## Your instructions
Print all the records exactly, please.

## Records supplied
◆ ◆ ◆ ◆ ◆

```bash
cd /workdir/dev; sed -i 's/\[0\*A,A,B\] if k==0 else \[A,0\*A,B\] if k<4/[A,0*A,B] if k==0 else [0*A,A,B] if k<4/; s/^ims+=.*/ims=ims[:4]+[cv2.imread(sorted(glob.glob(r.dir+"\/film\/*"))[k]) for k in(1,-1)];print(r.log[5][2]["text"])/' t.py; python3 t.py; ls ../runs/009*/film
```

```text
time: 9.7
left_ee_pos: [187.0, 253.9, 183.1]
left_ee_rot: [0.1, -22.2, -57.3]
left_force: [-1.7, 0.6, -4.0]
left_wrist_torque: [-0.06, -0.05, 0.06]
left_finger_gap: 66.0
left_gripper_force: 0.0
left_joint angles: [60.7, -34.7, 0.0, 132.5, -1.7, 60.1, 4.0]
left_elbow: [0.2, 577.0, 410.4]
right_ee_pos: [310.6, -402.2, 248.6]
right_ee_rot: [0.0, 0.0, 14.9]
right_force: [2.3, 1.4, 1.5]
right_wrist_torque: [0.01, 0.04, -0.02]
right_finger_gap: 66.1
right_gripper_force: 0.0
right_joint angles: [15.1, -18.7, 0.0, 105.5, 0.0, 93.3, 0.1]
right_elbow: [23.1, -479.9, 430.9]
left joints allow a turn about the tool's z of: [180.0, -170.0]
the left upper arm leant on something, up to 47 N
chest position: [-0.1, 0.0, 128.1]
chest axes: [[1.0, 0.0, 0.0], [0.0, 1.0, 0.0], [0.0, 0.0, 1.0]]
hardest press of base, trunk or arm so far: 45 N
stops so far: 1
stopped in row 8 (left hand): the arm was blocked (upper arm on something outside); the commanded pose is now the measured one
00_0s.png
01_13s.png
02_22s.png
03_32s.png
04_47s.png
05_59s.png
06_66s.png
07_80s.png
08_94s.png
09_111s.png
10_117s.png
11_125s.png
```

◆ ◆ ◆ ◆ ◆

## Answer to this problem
```bash
cd /workdir/dev; sed -i 's/\[0\*A,A,B\] if k==0 else \[A,0\*A,B\] if k<4/[A,0*A,B] if k==0 else [0*A,A,B] if k<4/; s/^ims+=.*/ims=ims[:4]+[cv2.imread(sorted(glob.glob(r.dir+"\/film\/*"))[k]) for k in(1,-1)];print(r.log[5][2]["text"])/' t.py; python3 t.py; ls ../runs/009*/film
```

```text
time: 9.7
left_ee_pos: [187.0, 253.9, 183.1]
left_ee_rot: [0.1, -22.2, -57.3]
left_force: [-1.7, 0.6, -4.0]
left_wrist_torque: [-0.06, -0.05, 0.06]
left_finger_gap: 66.0
left_gripper_force: 0.0
left_joint angles: [60.7, -34.7, 0.0, 132.5, -1.7, 60.1, 4.0]
left_elbow: [0.2, 577.0, 410.4]
right_ee_pos: [310.6, -402.2, 248.6]
right_ee_rot: [0.0, 0.0, 14.9]
right_force: [2.3, 1.4, 1.5]
right_wrist_torque: [0.01, 0.04, -0.02]
right_finger_gap: 66.1
right_gripper_force: 0.0
right_joint angles: [15.1, -18.7, 0.0, 105.5, 0.0, 93.3, 0.1]
right_elbow: [23.1, -479.9, 430.9]
left joints allow a turn about the tool's z of: [180.0, -170.0]
the left upper arm leant on something, up to 47 N
chest position: [-0.1, 0.0, 128.1]
chest axes: [[1.0, 0.0, 0.0], [0.0, 1.0, 0.0], [0.0, 0.0, 1.0]]
hardest press of base, trunk or arm so far: 45 N
stops so far: 1
stopped in row 8 (left hand): the arm was blocked (upper arm on something outside); the commanded pose is now the measured one
00_0s.png
01_13s.png
02_22s.png
03_32s.png
04_47s.png
05_59s.png
06_66s.png
07_80s.png
08_94s.png
09_111s.png
10_117s.png
11_125s.png
```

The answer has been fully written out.